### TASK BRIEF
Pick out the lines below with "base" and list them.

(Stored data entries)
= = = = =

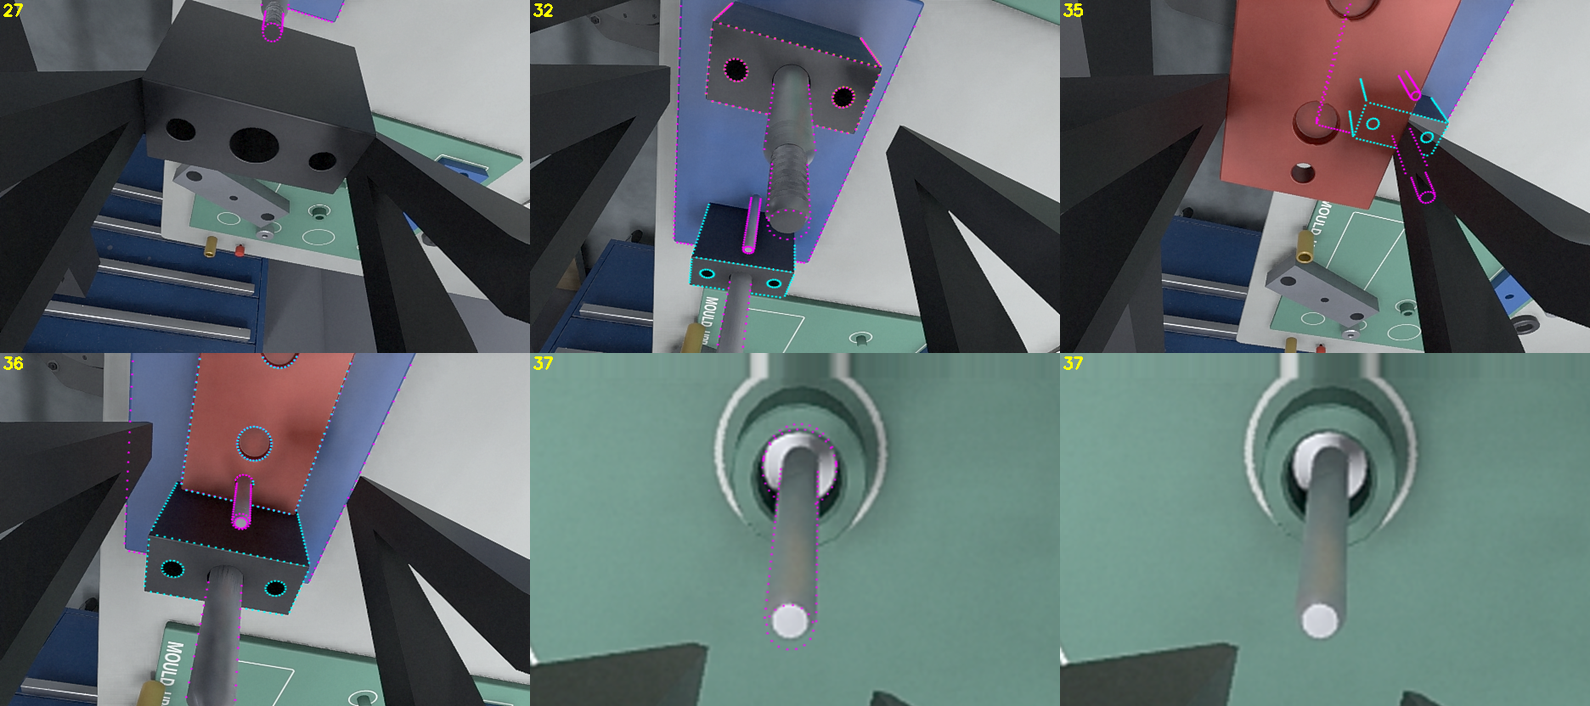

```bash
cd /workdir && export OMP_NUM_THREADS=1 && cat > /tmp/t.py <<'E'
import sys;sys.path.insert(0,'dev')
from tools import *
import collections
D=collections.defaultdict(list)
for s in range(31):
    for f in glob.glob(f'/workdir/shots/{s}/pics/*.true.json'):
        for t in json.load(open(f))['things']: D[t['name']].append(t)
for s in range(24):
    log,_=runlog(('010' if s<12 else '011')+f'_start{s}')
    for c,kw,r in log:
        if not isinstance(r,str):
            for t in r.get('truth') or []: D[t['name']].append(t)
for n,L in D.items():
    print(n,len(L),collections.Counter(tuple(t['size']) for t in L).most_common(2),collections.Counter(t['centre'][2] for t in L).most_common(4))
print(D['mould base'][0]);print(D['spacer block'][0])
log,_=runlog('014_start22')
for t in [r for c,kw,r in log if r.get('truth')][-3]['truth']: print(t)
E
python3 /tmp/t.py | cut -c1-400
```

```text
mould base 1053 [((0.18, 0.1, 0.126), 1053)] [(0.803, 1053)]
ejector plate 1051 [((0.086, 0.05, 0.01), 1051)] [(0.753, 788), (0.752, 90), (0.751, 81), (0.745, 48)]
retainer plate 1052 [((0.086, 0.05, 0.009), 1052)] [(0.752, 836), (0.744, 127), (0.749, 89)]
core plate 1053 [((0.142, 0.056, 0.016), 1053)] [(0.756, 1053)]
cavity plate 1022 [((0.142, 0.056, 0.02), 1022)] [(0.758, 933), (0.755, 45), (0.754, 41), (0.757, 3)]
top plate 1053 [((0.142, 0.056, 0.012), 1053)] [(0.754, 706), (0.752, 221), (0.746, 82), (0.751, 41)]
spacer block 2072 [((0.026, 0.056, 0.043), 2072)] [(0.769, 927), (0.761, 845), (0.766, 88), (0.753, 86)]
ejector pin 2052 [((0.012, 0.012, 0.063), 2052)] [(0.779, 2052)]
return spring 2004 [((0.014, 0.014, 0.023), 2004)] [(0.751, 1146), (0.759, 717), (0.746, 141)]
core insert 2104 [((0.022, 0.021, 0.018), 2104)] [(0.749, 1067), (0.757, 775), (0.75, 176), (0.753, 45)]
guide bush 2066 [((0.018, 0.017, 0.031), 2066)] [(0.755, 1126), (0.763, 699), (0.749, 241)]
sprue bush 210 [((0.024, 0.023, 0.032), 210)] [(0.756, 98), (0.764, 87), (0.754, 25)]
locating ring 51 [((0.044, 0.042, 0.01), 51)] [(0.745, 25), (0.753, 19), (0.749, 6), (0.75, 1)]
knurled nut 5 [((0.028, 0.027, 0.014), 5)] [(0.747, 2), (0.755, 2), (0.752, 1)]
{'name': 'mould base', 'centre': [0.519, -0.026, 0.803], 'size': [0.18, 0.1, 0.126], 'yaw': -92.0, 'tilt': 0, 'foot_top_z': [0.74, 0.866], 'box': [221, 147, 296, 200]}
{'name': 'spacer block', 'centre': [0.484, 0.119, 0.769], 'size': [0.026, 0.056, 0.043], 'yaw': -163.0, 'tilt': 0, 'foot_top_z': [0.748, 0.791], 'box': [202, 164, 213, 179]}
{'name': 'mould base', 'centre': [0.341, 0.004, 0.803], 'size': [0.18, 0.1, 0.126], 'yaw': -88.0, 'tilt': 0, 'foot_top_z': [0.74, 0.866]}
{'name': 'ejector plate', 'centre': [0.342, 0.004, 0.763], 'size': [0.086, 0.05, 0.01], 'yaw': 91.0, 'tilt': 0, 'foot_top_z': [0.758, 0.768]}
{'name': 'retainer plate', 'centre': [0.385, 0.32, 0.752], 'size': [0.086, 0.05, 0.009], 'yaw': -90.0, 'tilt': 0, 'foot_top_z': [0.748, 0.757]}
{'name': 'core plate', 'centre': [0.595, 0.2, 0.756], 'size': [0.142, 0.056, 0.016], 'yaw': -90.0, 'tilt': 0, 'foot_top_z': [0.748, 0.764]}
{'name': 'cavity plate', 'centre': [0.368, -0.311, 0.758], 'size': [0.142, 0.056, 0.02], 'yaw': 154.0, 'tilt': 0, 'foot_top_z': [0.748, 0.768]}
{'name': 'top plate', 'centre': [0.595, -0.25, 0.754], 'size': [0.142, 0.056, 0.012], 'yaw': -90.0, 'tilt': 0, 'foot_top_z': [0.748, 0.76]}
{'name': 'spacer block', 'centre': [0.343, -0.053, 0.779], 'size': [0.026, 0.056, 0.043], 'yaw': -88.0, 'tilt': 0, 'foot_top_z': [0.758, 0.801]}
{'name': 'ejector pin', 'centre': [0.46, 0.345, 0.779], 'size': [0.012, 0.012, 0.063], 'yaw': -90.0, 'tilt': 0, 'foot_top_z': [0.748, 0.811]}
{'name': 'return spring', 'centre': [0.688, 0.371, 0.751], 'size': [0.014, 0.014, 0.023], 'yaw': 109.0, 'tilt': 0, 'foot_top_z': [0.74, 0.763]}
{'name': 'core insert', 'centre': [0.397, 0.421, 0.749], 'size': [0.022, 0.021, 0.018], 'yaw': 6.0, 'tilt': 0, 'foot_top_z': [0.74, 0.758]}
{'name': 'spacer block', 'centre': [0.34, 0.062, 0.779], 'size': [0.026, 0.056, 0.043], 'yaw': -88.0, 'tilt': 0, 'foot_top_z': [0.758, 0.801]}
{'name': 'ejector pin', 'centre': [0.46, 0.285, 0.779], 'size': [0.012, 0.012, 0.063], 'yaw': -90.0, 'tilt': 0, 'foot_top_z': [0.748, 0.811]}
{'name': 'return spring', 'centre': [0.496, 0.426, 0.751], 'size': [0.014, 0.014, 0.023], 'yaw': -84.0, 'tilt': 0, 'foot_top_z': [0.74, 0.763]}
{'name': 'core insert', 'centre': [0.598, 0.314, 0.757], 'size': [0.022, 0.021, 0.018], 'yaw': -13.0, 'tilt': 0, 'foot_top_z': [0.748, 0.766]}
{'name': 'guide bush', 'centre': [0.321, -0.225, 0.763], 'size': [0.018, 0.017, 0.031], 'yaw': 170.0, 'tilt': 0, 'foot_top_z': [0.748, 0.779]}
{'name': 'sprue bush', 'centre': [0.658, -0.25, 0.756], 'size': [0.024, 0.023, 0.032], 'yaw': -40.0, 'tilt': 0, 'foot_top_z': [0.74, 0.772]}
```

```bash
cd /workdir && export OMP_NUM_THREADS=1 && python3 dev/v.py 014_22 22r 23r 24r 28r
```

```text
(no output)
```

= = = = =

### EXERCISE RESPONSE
print(D['mould base'][0]);print(D['spacer block'][0])
mould base 1053 [((0.18, 0.1, 0.126), 1053)] [(0.803, 1053)]
{'name': 'mould base', 'centre': [0.519, -0.026, 0.803], 'size': [0.18, 0.1, 0.126], 'yaw': -92.0, 'tilt': 0, 'foot_top_z': [0.74, 0.866], 'box': [221, 147, 296, 200]}
{'name': 'mould base', 'centre': [0.341, 0.004, 0.803], 'size': [0.18, 0.1, 0.126], 'yaw': -88.0, 'tilt': 0, 'foot_top_z': [0.74, 0.866]}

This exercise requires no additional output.